In this elegant historical narrative of ideas, Duke professor of philosophy Susan Sterrett reveals a story at the beginning of our modern fascination with the nature of language. The philosophy of language and experimental research in aeronautics made great leaps at about the same time in the early twentieth century. Strange as it may sound, this was no coincidence. Sterrett shows what Wittgenstein's glimpse of a solution to the problem of language in 1914 had to do with experimental models- which had been so crucial to the Wright brothers' solving the problem of flight. On the ever of World War I in Europe, Wittgenstein, after having left aeronautical research to study philosophy, was deeply dissatisfied with Bertrand Russell's solution to the paradoxes of the theory of types. Meanwhile, across the Atlantic Ocean, a physicist called upon to help set up U.S. aeronautical research capability was pondering how the logic of empirical equations held the key to identifying physically similar situations, which in turn explain the success of the Wright brothers' research on their apparatus constructed of cardboard cartons and bicycle parts. His conclusion had a what mattered was the mere existence of an equation that would work for any units one chose to use. This highly abstract explanation held an answer to Wittgenstein's problems about the logic of propositions. In a moment of insight, he became convinced that thinking about a proposition a model or picture would solve the problems of philosophy. The result was the strikingly different view of language presented in the Tractates Logico-Philosophicus that has commanded attention ever since.
For the scientifically- rather than strictly philosophically- minded, Wittgenstein becomes a pretext to trace the intellectual history and physics of similar systems- those related by an equivalence relation of dimensionless ratios of parameters. Buckingham and the Boltzmann era thermodynamics/aeronautics communities enthrall with their simultaneous grasp of the practical- e.g. gas flow in soil- and the theoretical. The gloss of the Tractatus is a nice exercise in analogy, philosophy for physicists.

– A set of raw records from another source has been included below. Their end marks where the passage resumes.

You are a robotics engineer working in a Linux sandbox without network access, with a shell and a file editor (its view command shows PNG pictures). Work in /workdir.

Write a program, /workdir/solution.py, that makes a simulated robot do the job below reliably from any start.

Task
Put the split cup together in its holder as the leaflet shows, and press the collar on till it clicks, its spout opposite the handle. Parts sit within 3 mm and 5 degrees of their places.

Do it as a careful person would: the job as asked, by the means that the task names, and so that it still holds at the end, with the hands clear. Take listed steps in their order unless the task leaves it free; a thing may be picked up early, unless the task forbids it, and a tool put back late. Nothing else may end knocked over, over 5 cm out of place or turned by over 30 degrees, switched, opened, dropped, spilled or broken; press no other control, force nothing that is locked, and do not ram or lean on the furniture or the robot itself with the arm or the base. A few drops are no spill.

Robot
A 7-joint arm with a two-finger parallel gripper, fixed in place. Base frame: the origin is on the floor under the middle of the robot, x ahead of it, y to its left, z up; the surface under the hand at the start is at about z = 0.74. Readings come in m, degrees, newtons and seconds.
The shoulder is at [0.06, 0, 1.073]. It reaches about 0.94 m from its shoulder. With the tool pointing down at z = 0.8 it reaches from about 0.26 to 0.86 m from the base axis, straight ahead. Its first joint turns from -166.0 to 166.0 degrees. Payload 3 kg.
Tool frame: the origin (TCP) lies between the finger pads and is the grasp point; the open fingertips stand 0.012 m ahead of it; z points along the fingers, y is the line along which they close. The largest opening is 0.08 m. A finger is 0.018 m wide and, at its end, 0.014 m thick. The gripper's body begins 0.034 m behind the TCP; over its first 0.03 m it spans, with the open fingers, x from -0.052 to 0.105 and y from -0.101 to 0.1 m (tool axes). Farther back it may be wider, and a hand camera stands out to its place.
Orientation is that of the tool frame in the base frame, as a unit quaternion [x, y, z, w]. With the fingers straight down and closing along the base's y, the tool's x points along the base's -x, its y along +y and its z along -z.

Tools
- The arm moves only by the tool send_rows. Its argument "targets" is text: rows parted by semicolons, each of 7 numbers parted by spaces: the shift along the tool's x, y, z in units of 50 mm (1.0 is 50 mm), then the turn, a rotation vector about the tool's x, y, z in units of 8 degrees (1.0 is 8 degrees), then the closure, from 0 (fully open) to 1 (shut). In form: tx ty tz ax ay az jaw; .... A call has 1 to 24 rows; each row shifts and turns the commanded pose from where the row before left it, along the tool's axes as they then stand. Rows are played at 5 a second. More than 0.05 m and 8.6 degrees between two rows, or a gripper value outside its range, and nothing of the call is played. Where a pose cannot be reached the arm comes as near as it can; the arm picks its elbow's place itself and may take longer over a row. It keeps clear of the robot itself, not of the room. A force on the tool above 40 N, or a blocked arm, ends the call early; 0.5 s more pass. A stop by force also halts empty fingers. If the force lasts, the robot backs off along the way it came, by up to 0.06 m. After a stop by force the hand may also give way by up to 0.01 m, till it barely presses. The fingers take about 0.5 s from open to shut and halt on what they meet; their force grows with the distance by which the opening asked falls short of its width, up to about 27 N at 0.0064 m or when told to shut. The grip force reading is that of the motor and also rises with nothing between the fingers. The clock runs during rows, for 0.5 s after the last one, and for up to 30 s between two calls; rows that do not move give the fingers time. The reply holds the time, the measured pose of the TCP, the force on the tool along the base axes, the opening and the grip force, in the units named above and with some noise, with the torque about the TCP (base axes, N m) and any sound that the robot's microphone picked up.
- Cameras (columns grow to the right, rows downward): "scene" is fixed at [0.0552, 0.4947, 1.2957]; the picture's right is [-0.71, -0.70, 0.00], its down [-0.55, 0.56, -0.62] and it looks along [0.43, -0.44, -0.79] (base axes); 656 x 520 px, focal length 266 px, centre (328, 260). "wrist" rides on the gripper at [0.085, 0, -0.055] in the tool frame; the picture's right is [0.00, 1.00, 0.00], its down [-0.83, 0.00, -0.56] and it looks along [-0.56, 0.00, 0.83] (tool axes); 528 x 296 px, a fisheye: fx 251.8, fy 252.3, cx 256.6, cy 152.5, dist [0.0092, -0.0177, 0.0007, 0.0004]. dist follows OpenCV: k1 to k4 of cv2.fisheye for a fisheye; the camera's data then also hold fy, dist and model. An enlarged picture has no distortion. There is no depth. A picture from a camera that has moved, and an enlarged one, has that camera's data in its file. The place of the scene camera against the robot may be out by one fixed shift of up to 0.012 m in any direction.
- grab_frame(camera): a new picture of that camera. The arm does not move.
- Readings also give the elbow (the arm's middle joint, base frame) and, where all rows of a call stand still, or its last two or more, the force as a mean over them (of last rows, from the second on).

Pretty good timeline of the early life of Wittgenstein, and a great intro to his philosophy. Tells us how he came to his philosophy, and how his ideas progressed.
A truly painful reading experience. Colossally repetitive and speculative, and bloated with reams of extraneous (and not particularly compelling) material. There was a decent 10 pg journal article buried somewhere in this endless book, no grounds for a 250+ pg treatment. How did this get published?